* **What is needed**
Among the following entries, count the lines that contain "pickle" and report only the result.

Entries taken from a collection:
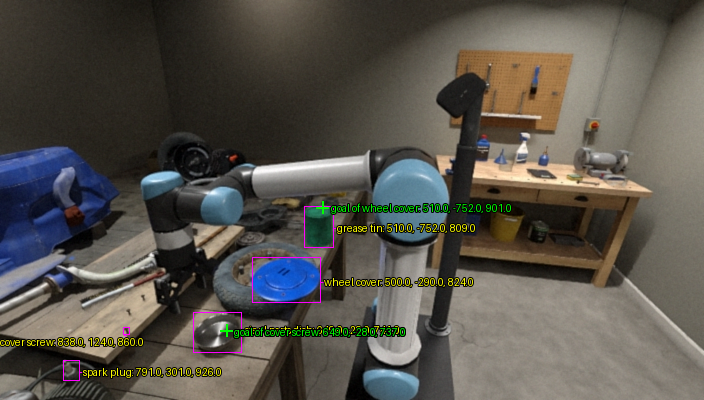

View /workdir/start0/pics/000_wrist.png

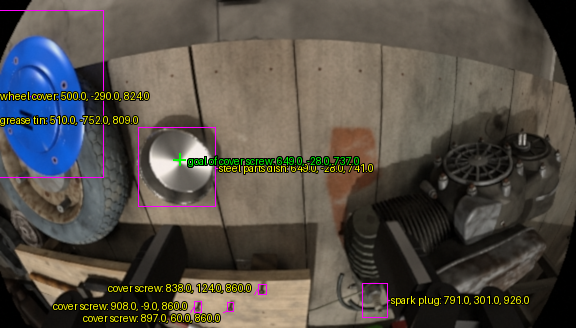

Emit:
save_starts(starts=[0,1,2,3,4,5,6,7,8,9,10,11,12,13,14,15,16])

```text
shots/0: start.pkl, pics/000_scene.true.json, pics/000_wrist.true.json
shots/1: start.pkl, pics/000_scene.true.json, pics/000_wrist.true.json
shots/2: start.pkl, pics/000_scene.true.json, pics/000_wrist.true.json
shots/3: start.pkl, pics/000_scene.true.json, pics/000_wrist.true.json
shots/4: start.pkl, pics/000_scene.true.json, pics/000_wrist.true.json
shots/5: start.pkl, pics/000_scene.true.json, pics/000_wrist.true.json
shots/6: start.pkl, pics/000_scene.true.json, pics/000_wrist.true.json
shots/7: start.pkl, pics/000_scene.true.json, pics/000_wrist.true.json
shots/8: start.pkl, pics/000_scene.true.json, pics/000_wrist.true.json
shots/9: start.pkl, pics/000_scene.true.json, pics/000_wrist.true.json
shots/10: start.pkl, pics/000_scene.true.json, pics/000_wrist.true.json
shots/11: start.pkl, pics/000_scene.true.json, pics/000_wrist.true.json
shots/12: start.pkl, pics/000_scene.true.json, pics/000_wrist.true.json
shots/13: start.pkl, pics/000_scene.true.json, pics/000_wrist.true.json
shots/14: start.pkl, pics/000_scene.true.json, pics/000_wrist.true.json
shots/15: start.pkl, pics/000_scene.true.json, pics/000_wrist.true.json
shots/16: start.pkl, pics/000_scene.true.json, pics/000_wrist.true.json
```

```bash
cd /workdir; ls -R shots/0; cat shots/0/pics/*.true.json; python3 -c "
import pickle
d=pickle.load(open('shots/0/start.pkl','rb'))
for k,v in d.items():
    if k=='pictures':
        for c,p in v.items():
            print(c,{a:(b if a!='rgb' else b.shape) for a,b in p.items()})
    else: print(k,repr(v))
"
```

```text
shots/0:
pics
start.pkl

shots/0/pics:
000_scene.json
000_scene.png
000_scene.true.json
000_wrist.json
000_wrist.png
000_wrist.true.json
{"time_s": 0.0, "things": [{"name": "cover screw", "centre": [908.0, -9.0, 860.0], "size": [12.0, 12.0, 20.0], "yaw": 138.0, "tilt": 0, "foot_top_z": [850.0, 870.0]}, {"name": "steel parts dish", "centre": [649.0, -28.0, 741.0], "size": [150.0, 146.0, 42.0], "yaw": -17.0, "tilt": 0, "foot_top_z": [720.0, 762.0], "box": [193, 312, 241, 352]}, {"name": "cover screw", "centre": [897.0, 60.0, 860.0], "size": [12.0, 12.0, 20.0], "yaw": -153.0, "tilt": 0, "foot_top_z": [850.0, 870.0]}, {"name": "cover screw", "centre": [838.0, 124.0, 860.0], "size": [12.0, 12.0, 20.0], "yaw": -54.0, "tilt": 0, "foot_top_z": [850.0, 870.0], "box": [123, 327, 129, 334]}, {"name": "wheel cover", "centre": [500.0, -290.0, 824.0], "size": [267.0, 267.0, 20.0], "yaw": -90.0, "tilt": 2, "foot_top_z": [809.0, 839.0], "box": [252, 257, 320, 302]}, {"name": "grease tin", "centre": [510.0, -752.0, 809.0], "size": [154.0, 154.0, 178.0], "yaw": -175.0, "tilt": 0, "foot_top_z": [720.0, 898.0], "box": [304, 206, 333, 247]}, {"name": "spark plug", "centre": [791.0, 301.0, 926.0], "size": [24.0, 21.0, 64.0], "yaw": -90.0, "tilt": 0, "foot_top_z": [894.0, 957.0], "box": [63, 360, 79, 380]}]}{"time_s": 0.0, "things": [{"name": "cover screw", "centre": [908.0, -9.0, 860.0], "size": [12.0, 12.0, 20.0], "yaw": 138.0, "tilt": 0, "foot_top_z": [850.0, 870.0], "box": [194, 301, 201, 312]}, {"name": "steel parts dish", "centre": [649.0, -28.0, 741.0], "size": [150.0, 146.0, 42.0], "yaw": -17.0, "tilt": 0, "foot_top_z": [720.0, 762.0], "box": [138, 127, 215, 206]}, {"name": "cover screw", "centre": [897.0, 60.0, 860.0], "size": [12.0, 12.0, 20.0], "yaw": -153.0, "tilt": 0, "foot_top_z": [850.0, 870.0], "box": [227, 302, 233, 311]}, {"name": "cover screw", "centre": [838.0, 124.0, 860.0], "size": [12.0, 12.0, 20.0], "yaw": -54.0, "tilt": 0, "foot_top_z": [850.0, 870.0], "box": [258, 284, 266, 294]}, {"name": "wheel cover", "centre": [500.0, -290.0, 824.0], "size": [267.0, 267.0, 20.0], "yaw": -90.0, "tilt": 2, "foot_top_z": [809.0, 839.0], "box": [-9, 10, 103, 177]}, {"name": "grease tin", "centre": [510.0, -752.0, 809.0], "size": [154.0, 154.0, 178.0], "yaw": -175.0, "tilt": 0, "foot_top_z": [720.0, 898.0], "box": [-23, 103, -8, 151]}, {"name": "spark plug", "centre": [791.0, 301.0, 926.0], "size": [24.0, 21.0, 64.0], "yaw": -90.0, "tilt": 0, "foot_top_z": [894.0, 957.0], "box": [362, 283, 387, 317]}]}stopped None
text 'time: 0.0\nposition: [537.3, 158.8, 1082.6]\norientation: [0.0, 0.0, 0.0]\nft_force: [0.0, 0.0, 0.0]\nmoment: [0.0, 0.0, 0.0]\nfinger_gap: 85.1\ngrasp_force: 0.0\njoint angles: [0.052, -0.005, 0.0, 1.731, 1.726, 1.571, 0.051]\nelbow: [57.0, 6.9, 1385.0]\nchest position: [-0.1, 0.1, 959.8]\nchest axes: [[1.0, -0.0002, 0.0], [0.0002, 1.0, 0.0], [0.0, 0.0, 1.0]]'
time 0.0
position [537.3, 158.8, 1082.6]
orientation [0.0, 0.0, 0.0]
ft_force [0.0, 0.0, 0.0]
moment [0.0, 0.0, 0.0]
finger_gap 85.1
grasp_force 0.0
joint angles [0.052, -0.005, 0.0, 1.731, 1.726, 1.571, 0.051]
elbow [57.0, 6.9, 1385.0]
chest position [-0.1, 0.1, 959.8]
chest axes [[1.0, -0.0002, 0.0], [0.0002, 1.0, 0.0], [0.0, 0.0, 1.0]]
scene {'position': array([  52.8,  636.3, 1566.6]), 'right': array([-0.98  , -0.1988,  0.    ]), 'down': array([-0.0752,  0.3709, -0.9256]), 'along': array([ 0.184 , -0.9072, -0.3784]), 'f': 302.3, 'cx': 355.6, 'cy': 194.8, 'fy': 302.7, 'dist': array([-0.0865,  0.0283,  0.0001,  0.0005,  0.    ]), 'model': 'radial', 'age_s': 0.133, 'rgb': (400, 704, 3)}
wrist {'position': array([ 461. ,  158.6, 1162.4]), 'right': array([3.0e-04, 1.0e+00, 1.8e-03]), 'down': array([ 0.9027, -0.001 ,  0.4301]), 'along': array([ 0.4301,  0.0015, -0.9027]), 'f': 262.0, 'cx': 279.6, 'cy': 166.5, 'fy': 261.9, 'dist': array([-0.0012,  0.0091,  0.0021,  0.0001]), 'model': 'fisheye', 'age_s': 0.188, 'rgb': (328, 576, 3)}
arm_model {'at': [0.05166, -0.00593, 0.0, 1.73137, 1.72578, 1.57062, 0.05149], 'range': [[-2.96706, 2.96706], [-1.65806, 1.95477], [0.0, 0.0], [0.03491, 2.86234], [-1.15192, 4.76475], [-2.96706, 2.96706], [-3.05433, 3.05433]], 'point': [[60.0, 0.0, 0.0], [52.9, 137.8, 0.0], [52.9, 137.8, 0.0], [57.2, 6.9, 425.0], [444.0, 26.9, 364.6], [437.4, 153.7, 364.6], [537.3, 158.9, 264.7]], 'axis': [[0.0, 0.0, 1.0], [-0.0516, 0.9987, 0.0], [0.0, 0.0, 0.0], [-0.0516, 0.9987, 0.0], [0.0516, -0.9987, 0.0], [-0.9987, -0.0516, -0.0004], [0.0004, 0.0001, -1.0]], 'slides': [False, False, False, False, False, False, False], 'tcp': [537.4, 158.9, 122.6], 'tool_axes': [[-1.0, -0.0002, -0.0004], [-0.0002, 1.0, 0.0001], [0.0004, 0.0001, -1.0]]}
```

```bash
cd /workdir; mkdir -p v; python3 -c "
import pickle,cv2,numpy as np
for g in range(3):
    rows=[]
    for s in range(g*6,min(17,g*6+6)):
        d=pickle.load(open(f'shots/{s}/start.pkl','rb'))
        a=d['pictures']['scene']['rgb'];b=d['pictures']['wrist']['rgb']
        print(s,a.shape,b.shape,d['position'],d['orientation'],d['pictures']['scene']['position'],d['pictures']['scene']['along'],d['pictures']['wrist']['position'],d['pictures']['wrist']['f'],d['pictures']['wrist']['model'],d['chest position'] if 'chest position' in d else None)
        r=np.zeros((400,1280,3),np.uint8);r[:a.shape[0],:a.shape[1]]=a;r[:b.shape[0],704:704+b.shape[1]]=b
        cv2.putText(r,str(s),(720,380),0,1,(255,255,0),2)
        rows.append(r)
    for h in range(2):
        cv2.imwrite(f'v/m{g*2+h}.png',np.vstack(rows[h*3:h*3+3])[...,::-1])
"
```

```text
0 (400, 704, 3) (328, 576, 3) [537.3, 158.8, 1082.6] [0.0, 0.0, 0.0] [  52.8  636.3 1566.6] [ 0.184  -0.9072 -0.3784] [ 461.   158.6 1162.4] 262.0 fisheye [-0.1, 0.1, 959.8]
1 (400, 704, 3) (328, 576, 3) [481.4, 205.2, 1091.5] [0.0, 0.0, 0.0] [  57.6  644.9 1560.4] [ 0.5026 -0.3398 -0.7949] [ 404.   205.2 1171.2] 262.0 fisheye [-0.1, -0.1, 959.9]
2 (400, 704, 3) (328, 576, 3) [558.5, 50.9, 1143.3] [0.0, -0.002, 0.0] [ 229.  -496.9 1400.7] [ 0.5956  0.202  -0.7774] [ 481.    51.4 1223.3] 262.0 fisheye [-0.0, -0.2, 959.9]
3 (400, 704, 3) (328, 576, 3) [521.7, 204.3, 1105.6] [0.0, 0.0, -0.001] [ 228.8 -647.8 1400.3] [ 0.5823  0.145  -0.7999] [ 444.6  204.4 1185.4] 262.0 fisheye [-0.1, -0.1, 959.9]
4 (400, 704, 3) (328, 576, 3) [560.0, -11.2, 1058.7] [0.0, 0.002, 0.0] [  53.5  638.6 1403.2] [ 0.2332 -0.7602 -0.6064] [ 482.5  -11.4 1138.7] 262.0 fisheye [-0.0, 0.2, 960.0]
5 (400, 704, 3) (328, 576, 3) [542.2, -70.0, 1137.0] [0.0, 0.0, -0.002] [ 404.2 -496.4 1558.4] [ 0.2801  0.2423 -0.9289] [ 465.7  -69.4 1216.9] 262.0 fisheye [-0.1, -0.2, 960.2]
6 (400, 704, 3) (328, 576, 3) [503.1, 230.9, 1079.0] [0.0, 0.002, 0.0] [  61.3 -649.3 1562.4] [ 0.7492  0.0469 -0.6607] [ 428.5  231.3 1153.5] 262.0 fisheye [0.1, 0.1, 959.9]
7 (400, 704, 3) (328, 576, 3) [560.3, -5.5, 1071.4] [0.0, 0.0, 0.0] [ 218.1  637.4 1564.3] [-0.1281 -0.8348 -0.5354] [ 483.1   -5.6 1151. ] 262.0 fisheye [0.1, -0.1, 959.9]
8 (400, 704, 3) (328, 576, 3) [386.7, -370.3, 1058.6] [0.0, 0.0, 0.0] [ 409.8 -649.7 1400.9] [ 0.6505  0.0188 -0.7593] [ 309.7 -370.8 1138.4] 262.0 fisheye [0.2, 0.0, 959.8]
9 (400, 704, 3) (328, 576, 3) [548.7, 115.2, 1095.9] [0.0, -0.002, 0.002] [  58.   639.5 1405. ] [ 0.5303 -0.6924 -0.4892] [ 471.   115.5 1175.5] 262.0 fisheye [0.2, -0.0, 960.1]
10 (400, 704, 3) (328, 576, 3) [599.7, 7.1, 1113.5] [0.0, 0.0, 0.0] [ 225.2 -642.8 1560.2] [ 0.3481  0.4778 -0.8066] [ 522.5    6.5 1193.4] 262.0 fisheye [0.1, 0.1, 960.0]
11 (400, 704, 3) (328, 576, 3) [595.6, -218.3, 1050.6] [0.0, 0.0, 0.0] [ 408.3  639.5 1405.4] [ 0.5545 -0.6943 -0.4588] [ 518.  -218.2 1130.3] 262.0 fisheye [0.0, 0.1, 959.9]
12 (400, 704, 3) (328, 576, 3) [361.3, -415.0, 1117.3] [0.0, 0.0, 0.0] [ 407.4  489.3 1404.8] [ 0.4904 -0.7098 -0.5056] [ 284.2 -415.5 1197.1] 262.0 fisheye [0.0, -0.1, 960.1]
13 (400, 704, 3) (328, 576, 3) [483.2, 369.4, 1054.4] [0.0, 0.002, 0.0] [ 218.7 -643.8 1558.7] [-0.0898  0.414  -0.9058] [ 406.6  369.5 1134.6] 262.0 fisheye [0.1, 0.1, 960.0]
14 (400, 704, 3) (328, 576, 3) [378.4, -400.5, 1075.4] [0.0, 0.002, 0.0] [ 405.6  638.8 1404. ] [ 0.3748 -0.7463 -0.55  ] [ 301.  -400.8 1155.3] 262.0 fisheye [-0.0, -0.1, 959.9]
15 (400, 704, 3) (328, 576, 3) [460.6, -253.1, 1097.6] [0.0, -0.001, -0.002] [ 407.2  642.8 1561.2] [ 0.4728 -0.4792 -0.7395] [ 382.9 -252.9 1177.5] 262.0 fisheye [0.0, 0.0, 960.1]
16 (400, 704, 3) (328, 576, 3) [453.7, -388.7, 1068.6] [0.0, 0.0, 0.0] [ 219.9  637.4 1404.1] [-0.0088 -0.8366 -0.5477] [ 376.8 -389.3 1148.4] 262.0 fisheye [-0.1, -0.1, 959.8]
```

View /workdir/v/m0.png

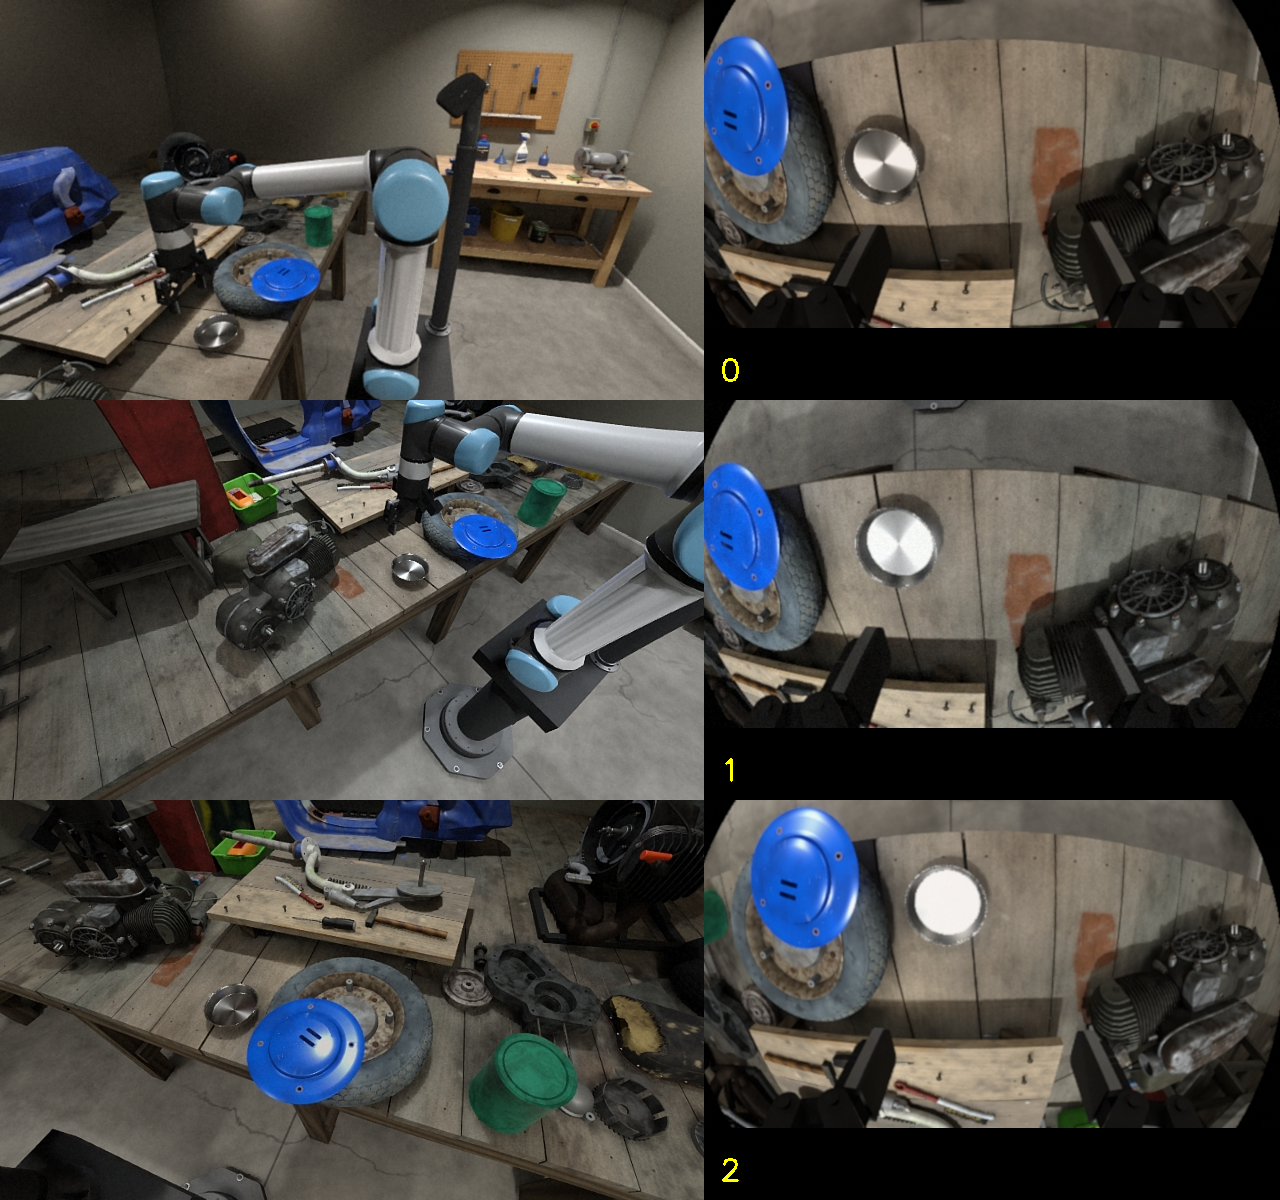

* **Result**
4